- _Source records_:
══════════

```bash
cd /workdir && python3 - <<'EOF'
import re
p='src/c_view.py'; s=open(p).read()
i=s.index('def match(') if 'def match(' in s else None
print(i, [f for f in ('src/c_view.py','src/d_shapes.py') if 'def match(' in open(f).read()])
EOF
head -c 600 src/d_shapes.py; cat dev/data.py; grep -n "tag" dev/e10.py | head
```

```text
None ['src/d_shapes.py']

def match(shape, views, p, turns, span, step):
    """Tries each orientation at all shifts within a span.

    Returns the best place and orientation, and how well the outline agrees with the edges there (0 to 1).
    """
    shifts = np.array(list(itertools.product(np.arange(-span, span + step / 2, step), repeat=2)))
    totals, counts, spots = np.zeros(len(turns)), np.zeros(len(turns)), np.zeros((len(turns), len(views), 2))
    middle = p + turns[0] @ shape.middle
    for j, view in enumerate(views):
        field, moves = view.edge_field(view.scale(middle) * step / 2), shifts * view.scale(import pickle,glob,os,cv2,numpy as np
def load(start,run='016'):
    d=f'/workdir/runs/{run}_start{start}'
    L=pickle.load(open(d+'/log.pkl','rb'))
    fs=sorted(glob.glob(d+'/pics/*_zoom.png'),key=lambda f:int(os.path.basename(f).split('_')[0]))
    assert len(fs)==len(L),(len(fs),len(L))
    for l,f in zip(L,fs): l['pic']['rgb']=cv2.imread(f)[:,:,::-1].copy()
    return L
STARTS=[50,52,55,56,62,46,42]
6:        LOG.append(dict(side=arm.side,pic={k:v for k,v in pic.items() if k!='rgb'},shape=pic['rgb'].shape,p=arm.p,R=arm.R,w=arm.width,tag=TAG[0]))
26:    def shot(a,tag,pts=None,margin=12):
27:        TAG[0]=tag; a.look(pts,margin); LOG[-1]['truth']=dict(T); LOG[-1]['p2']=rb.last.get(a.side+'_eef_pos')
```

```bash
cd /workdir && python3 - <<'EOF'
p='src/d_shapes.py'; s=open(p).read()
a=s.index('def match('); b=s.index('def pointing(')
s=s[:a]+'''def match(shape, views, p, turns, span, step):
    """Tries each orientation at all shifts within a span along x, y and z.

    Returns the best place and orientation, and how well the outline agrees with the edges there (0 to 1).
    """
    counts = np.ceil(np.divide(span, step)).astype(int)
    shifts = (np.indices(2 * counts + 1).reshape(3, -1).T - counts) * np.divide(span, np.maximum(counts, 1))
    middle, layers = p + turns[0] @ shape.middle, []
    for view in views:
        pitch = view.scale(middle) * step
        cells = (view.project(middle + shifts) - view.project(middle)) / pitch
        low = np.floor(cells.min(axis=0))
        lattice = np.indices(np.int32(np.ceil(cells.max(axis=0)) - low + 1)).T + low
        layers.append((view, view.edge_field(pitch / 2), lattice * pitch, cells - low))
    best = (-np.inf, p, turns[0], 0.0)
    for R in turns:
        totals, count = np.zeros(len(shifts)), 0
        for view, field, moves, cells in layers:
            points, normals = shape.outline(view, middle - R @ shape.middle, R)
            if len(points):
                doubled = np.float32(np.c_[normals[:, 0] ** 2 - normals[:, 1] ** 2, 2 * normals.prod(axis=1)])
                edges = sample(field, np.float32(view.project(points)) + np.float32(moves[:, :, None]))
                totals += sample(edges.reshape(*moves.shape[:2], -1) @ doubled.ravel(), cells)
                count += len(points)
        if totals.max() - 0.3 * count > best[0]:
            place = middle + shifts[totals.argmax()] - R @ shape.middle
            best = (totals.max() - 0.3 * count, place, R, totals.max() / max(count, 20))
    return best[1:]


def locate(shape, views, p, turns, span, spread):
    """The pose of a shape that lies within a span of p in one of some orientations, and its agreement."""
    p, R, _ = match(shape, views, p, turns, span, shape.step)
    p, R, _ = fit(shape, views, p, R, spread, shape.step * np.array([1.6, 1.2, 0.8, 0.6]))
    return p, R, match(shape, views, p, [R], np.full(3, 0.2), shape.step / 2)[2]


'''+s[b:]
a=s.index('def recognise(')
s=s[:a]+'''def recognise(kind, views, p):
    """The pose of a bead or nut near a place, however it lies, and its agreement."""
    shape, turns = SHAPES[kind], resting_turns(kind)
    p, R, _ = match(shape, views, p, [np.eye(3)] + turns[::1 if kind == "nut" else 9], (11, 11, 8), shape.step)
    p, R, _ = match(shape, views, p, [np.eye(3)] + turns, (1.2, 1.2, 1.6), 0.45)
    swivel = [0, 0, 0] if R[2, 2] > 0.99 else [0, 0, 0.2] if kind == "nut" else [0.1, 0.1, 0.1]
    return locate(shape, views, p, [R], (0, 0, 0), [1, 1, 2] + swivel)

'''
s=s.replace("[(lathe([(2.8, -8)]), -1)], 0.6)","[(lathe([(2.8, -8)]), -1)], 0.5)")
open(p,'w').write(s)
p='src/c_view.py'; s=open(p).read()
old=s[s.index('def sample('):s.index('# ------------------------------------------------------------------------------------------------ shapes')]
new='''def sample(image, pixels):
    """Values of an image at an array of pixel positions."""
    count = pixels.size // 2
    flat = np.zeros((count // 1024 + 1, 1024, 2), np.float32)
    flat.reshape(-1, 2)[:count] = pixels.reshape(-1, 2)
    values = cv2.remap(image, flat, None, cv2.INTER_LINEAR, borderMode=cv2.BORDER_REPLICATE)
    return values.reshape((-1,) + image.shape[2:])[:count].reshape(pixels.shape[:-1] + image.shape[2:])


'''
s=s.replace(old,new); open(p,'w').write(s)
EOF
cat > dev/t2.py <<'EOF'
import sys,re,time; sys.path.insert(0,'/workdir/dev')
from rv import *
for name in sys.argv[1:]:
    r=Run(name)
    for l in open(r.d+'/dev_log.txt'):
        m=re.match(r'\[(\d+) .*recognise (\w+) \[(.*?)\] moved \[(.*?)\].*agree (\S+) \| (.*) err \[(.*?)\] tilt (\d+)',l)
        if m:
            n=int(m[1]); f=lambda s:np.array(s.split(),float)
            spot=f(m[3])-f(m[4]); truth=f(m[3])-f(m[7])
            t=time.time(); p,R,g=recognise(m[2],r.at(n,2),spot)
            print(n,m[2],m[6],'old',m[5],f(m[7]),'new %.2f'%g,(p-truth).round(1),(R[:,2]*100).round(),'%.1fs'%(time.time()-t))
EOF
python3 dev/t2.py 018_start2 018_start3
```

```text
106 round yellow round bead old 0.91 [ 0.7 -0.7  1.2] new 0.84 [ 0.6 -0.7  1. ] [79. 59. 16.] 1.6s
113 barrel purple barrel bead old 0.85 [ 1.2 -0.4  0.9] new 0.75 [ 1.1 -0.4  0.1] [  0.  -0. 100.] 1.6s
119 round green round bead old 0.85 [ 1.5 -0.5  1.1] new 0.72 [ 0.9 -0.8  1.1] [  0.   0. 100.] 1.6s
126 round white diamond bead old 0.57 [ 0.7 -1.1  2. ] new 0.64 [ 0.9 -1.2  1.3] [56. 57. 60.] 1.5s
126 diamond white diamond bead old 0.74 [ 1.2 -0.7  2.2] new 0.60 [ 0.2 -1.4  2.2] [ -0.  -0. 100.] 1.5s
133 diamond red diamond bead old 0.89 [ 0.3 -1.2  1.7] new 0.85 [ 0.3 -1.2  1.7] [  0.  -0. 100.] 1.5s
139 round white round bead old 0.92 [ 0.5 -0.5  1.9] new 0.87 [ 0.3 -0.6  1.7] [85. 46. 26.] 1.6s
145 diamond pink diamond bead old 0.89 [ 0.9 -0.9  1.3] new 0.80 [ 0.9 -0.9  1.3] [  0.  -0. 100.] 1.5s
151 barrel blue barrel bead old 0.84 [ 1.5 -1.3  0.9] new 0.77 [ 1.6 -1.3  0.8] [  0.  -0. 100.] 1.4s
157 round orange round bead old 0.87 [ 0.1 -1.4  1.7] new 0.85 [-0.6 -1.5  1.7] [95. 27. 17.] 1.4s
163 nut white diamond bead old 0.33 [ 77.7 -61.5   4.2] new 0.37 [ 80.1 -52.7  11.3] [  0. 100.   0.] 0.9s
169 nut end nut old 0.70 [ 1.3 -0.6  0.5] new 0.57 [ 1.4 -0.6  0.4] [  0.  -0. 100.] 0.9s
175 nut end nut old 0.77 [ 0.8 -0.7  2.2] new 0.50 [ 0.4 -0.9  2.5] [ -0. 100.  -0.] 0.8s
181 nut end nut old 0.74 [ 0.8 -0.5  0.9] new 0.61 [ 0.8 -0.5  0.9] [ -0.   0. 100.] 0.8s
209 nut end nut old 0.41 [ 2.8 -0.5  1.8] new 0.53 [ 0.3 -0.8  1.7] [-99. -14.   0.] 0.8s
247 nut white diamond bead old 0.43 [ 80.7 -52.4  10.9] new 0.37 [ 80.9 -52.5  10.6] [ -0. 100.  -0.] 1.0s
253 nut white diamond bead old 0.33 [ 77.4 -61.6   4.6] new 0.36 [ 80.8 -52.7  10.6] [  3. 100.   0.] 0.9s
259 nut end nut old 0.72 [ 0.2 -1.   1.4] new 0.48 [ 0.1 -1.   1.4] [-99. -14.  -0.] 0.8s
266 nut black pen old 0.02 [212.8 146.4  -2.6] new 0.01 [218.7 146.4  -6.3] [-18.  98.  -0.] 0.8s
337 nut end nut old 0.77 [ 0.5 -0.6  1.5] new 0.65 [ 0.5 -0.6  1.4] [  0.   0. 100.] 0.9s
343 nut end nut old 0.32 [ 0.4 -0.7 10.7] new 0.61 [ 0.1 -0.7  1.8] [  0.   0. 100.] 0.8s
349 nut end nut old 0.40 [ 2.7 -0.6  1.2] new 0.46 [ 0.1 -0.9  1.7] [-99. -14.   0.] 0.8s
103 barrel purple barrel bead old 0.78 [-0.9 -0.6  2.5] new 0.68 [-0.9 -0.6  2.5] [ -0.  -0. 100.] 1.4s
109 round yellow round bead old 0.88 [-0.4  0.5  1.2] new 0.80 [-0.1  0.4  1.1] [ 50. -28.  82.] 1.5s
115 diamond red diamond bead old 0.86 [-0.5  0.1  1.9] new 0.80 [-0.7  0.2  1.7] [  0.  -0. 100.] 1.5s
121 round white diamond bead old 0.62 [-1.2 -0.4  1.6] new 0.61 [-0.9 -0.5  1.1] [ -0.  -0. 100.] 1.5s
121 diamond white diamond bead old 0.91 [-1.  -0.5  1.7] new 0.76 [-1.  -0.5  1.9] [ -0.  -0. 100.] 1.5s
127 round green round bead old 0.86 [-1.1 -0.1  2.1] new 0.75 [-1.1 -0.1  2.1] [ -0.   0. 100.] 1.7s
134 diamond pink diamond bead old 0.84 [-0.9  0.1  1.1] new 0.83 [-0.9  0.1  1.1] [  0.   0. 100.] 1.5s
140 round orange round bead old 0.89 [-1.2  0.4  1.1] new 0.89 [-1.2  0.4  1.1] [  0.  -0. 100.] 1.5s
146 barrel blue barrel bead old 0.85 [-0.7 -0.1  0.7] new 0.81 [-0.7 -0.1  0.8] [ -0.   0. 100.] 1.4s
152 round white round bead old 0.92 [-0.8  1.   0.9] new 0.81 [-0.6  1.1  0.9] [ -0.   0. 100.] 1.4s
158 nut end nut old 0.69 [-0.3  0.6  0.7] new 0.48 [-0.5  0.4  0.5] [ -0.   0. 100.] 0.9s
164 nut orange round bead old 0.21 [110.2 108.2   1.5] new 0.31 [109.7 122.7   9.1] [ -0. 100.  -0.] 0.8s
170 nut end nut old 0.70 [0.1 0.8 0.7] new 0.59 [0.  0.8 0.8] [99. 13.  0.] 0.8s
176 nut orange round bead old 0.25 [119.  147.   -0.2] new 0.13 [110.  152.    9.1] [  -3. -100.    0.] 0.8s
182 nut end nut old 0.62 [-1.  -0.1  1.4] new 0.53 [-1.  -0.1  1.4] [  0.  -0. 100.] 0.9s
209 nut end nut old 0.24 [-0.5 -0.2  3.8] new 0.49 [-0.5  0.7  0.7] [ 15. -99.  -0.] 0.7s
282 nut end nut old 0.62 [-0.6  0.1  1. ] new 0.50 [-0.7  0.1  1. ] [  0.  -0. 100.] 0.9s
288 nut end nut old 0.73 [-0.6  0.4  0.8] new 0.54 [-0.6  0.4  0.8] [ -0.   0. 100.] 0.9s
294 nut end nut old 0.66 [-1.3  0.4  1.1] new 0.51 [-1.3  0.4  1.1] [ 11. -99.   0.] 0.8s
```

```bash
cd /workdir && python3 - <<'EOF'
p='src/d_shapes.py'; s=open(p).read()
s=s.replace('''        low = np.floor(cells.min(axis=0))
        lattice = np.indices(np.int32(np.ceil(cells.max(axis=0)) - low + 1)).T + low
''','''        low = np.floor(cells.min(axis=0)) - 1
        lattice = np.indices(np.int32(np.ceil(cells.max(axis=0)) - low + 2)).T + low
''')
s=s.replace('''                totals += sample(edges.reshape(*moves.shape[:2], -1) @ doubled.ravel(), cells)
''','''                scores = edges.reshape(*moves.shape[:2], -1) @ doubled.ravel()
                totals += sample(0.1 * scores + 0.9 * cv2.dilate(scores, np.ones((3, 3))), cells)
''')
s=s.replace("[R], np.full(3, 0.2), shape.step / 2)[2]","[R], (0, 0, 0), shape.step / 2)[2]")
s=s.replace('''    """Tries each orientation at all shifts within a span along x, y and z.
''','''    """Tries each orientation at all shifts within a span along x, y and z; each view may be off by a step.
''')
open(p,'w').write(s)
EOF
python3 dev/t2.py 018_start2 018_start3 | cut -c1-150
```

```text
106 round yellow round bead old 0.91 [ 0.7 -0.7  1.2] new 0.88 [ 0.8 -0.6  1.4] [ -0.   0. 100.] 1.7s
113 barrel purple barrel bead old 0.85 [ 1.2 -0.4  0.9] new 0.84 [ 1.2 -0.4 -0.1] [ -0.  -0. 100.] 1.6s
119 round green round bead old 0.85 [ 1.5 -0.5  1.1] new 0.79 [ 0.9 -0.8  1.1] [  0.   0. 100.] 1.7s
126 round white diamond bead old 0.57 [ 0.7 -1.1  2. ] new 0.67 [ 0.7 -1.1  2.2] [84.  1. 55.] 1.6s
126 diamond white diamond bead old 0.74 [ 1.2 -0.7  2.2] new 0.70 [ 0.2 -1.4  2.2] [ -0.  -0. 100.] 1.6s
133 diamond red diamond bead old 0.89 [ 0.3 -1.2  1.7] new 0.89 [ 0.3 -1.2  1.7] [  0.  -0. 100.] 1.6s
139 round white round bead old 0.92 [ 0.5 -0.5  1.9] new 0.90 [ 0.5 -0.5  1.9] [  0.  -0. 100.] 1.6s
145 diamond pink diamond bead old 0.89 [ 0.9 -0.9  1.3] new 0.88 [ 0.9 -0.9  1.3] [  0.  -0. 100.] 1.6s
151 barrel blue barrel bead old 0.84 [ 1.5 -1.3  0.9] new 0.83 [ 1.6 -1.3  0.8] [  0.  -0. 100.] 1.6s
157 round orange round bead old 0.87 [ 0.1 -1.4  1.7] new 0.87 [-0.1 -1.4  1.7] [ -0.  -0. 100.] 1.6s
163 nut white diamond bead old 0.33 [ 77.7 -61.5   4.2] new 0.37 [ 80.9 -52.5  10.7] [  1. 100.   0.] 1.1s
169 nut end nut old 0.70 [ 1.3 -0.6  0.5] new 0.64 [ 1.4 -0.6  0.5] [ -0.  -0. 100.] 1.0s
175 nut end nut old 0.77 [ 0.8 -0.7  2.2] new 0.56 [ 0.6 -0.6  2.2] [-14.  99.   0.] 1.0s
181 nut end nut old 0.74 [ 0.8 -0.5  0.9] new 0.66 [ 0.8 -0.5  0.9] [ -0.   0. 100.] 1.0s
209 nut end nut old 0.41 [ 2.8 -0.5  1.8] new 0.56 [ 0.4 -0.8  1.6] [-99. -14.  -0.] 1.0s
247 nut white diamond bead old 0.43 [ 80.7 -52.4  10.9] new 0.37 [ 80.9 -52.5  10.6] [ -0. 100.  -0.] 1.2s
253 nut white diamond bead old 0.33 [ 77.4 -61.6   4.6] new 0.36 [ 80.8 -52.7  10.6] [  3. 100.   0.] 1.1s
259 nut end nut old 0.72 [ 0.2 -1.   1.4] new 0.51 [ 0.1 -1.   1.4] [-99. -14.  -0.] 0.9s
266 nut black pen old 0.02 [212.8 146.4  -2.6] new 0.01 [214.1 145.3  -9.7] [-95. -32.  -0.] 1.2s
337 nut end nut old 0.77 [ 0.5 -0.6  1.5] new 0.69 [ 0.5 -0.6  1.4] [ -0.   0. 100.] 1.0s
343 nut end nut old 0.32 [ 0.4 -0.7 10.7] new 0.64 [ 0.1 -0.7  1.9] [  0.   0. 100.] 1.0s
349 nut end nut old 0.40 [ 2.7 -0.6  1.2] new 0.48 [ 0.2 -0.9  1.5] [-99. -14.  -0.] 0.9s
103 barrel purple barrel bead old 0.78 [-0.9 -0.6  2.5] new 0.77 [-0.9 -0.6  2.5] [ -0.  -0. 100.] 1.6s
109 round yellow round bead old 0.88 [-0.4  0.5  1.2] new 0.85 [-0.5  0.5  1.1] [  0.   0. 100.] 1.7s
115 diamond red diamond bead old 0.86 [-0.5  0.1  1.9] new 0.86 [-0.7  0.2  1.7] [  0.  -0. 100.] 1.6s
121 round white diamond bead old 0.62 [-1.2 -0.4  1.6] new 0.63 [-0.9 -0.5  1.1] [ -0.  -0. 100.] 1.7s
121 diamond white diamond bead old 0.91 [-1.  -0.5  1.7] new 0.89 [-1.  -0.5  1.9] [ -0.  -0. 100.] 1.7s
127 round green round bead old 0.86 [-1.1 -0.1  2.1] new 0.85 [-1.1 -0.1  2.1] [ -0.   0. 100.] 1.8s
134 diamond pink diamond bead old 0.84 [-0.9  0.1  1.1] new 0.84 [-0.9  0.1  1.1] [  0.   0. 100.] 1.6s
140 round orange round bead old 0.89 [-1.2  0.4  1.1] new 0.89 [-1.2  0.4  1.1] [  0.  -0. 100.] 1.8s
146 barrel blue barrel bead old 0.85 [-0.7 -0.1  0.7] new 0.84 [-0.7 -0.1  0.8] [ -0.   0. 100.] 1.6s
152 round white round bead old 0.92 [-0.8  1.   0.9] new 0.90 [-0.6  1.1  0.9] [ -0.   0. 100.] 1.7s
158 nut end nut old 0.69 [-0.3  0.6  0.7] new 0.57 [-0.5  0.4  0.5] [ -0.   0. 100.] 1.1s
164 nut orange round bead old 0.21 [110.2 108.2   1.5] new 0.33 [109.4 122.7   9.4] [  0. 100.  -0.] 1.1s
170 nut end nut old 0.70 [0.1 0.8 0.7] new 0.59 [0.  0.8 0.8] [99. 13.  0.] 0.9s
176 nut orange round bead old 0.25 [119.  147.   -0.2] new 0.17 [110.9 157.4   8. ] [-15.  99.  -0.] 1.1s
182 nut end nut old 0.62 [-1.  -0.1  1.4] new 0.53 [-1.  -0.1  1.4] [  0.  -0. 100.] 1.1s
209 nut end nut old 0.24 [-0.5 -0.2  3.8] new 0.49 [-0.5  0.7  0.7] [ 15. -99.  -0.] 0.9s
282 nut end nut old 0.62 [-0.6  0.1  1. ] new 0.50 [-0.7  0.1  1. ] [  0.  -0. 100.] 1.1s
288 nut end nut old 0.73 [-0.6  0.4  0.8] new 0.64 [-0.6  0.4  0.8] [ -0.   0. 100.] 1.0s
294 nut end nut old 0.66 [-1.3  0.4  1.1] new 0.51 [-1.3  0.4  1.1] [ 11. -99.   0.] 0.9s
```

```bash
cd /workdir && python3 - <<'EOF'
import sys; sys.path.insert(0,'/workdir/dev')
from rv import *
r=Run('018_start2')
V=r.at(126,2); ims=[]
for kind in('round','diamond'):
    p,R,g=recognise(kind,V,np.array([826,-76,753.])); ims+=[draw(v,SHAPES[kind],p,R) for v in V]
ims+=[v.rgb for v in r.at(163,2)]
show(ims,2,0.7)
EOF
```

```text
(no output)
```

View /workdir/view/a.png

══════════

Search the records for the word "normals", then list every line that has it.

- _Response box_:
            points, normals = shape.outline(view, middle - R @ shape.middle, R)
                doubled = np.float32(np.c_[normals[:, 0] ** 2 - normals[:, 1] ** 2, 2 * normals.prod(axis=1)])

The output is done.